Recommendation strategies and algorithms employed should vary according to each user’s displayed intent, and user signals help infer and identify the likelihood of a conversion.

  • Users with low levels of intent are often new visitors, unidentifiable, arrive via search or social, or are on a mobile device.
  • Users with a medium level of intent are often returning visitors, identifiable, arrive directly to the site or via email campaign, or interact with a site on a desktop device.
  • Users with a high level of intent have either made a purchase in the past, have added items to their cart, or search products directly on the site.

These intent level classifications inform the strategies and rules each marketer chooses for a test. For example, for users with low intent levels, the “Viewed Together” strategy will encourage further product discovery and exploration. Meanwhile, for a user with a high level of intent, such as a past purchaser, a “Purchased Together” strategy is a better fit, increasing the likelihood of cross-selling the visitor.

Data and recommender systems

In order to effectively deploy recommendations, you need data. Both implicit and explicit, this data is automatically ingested by the system, allowing it to identify which products to serve to each user in a recommendation widget. A recommendation engine can collect online behavioral data about every single user. Sites collect first-party data, while data from third-party sources, such as CRM or offline purchase data, can be onboarded. The more data available, the stronger your targeting strategy becomes.

Types of user data

Being able to access the following types of user data can help power smarter recommendations:

  • Location data: The country, region, or city a user is located in
  • Tech data: The type of device a user is accessing a site from, the browser-type they are using, their operating system, and more
  • Demographic data: A user’s gender, age, marital status, etc.
  • Behavioral data: Actions a user takes on-site, including clicks, add-to-carts, hovers, number of pages viewed, etc.
  • Affinity-based data: The interests and preferences displayed by a user on-site
  • Online and offline purchase data: The products a user purchased on-site or in-store
  • Traffic source data: The source of traffic a user is visiting from, including direct traffic, paid traffic, social traffic, and referral traffic
  • 3rd-party data: Information about a user from outside sources, onboarded through a DMP.

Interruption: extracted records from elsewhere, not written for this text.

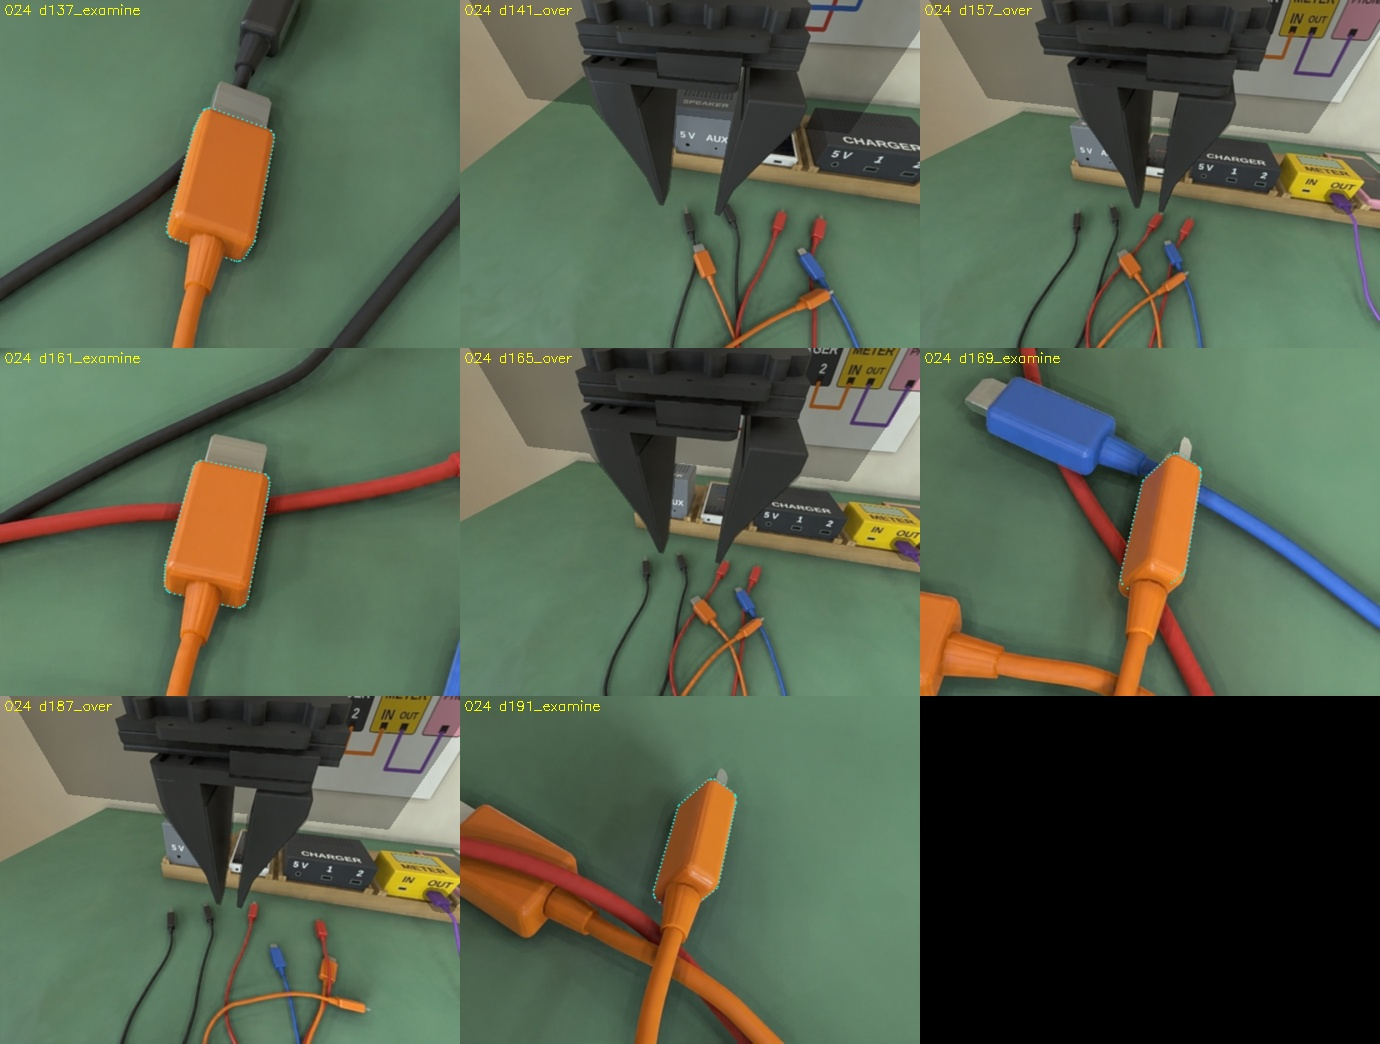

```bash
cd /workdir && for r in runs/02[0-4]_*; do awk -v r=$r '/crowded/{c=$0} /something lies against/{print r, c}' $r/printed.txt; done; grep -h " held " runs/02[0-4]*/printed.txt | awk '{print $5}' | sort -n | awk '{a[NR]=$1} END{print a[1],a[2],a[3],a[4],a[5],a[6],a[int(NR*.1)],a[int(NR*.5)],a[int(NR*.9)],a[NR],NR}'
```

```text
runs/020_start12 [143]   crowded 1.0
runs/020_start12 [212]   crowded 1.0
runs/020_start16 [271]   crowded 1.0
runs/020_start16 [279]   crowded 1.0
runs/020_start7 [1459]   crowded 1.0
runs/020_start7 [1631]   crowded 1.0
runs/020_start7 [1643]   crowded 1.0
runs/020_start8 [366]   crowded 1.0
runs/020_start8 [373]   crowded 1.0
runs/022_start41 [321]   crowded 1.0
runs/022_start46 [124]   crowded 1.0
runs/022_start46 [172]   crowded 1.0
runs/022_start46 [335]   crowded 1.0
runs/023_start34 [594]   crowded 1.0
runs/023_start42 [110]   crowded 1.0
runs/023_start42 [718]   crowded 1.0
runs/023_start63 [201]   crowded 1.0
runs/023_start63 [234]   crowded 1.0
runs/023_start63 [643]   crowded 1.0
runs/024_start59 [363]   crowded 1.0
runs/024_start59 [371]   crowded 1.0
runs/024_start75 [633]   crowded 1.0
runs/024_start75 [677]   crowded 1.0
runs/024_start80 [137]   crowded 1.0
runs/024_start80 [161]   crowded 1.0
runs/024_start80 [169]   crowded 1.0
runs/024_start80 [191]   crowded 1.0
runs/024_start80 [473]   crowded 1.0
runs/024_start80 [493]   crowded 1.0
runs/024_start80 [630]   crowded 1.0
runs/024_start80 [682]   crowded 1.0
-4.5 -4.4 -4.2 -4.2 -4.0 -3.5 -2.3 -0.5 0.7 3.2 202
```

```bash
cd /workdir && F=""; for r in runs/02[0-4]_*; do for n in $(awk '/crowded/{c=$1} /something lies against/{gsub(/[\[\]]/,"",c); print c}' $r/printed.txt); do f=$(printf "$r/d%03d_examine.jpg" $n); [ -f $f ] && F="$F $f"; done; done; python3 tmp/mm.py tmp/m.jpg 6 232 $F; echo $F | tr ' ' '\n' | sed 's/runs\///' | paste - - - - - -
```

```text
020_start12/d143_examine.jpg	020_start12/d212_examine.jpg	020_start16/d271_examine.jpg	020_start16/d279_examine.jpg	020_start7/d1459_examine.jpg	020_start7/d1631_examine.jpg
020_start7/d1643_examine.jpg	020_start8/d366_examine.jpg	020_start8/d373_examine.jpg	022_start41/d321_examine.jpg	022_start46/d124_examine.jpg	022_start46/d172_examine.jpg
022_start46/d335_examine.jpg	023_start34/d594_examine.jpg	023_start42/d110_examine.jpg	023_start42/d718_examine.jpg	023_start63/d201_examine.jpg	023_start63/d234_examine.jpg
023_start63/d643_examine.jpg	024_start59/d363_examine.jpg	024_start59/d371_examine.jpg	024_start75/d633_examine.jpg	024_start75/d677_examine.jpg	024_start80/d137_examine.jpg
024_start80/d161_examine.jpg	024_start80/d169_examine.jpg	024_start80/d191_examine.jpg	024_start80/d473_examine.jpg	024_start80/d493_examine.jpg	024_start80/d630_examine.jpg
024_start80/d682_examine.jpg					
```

Access to this data helps marketers identify buyer personas and understand purchase habits, which can inform segmentation strategies. Other elements, like knowing a user’s traffic source or the device they are using when interacting with a brand, can inform targeting strategies.

The more a user visits and interacts with your site, the more data becomes available. The system can then use this data to predict what users are most likely to purchase, make smarter segmentation decisions, and serve more relevant recommendations.

Visitor Type

Data Available

First-time visitors

Only context (IP / geo, traffic source)

2+ visits

Some usage data, some product-viewed data

Repeat visitors

Purchase history, deeper usage data, user affinities

Types of product data

Product data is also essential, as they give recommender systems the ability to put the right items in front of the right users. Product data feeds, which house a retailer’s entire product catalog, can be synced with recommender engines. Product feeds include basic information about the products available on a site, including, but not limited to:

  • SKU
  • Product name
  • Product URL
  • Price
  • In-stock status
  • Images
  • Keywords

Marketers can customize product feeds, adding in more product data that can later be used for targeting, such as color, size, style, etc. The more product data is available, the stronger your contextual and personalized recommendation strategies become.

The power of product recommendations

Product recommendations are a great way to improve the overall user experience, guiding visitors through the discovery process while simultaneously generating more revenue for your organization. And with machine learning doing much of the heavy lifting, marketers can experiment with different strategies, segmentation practices, and widgets at scale, exposing more products to users than ever before to generate ROI and boost their companies’ bottom lines.